Dazu ist Deutschland sicher bereit – wenn es die anderen EU-Mitglieder auch tun. Aber es ist undenkbar, dass Berlin einen Nebenhaushalt finanzieren würde, über dessen Ausgaben andere entscheiden. Ausserdem soll gemäss dem Koalitionsvertrag der Bundestag, also das Parlament, in der Frage das letzte Wort haben. Und nicht zu vergessen ist die öffentliche Debatte: Hier kann sich eine Haltung, wonach deutsches Geld für das Bezahlen der Schulden anderer gebraucht würde, niemals durchsetzen.
Unabhängig davon, auf welchen gemeinsamen Nenner sich Berlin und Paris in Sachen Erneuerung der EU einigen können: Allein können sie ja nichts ausrichten, es gibt ja auch noch 25 weitere EU-Staaten...
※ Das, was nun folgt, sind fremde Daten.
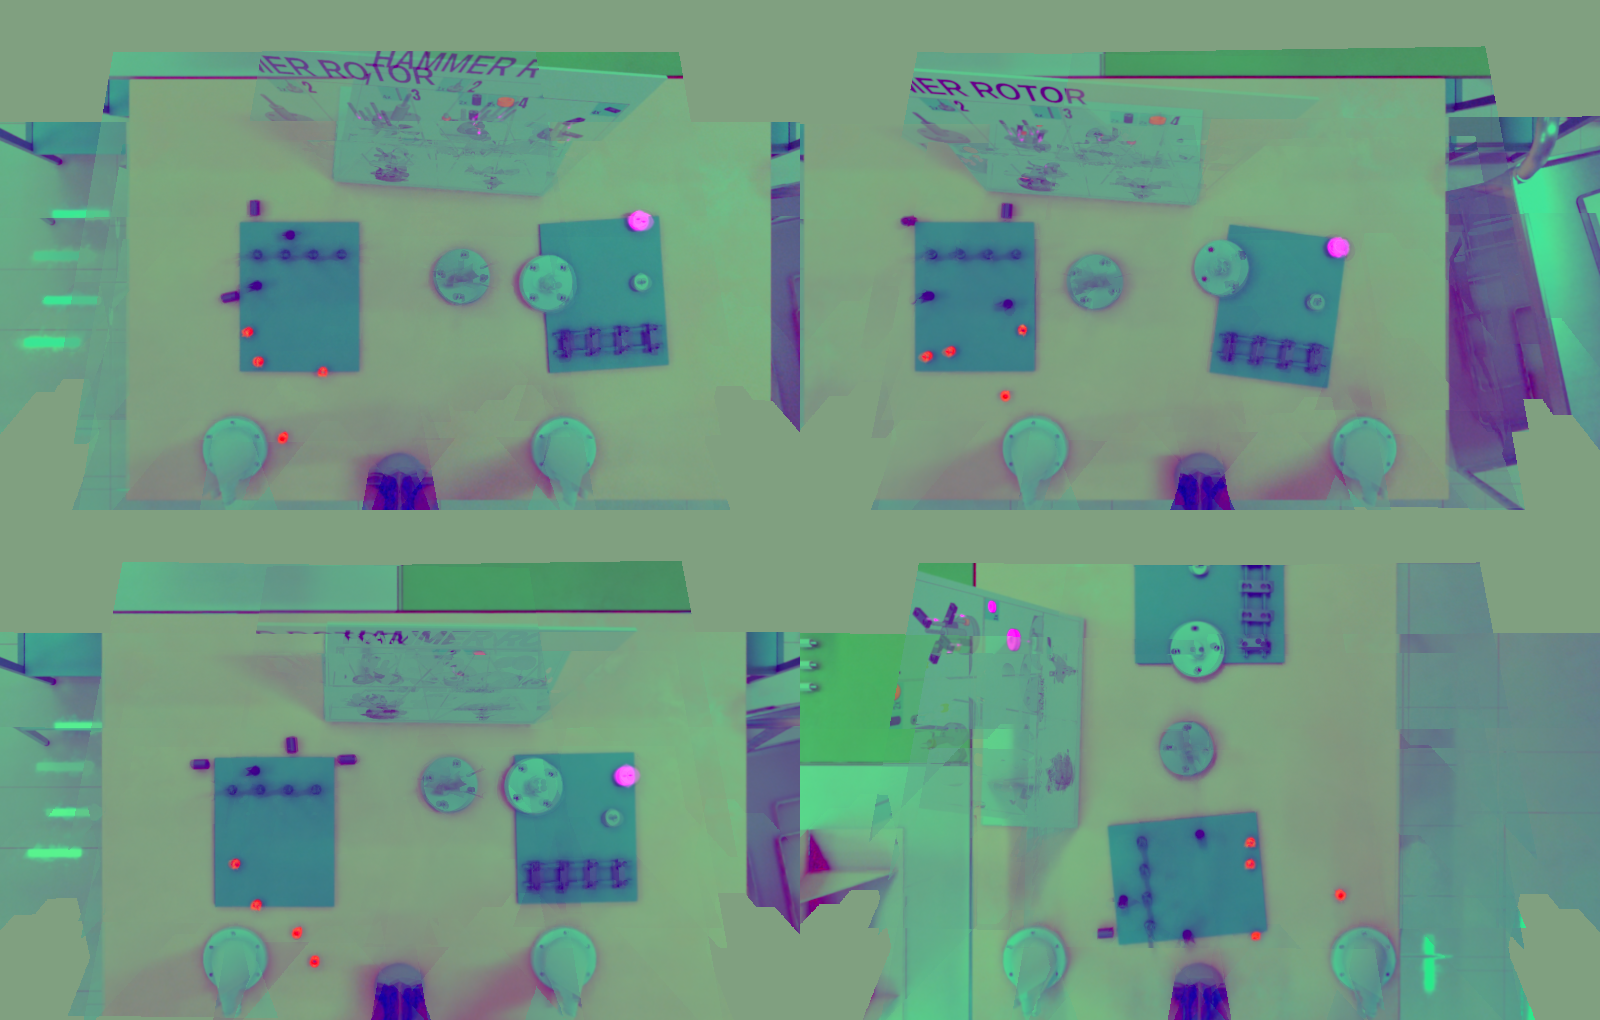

Tatsächlich, es laufen in der EU derzeit zwei Entwicklungen in unterschiedliche Richtungen: Einerseits beobachten wir die Wiederbelebung der traditionellen und essentiellen deutsch-französischen Freundschaft und Achse in Europa. Zugleich sind in den neuen EU-Ländern Polen, Tschechien, der Slowakei und Ungarn Tendenzen festzustellen, die der EU schwer zu schaffen machen. Es besteht sogar das Risiko, dass es am östlichen Rand der EU zu Abspaltungstendenzen kommen könnte – ausserdem ist auch der Austritt der Briten noch nicht verarbeitet.
Die 27 EU-Staaten werden nun sicher nicht rasch vorwärts marschieren, nur weil sich Merkel und Macron gefunden haben.
Es kann also sein, dass die Vorwärts-Energie der EU vor allem auf ein «Kern-Europa», also die sechs Gründungsstaaten plus einige wenige, zurückfällt. Ganz sicher ist es eine viel zu optimistische Sicht zu glauben, alle 27 EU-Staaten würden nun rasch vorwärts marschieren, nur weil sich Merkel und Macron gefunden haben.
Angesichts dieser Ausgangslage: Wie viel Erneuerung in der Europapolitik erwarten Sie von der neuen deutschen Regierung?
Zunächst wird jetzt vernünftig zusammen gesprochen werden. Auch muss man versuchen, die Benelux-Staaten und Italien von einem gemeinsamen Kurs zu überzeugen. Auf jeden Fall aber dürfte die lähmende Untätigkeit der letzten Jahre beendet werden. Was am Schluss tatsächlich herauskommt, wird man sehen. Doch den Europäern ist seit der Amtsübernahme von US-Präsident Trump klar, dass sie ihre Sache selber anpacken müssen. Mit Trump ist die Vorstellung einer wohlwollenden Patronatsmacht in Washington verloren gegangen. Und das zu Recht.
Das Gespräch führte Christina Scheidegger.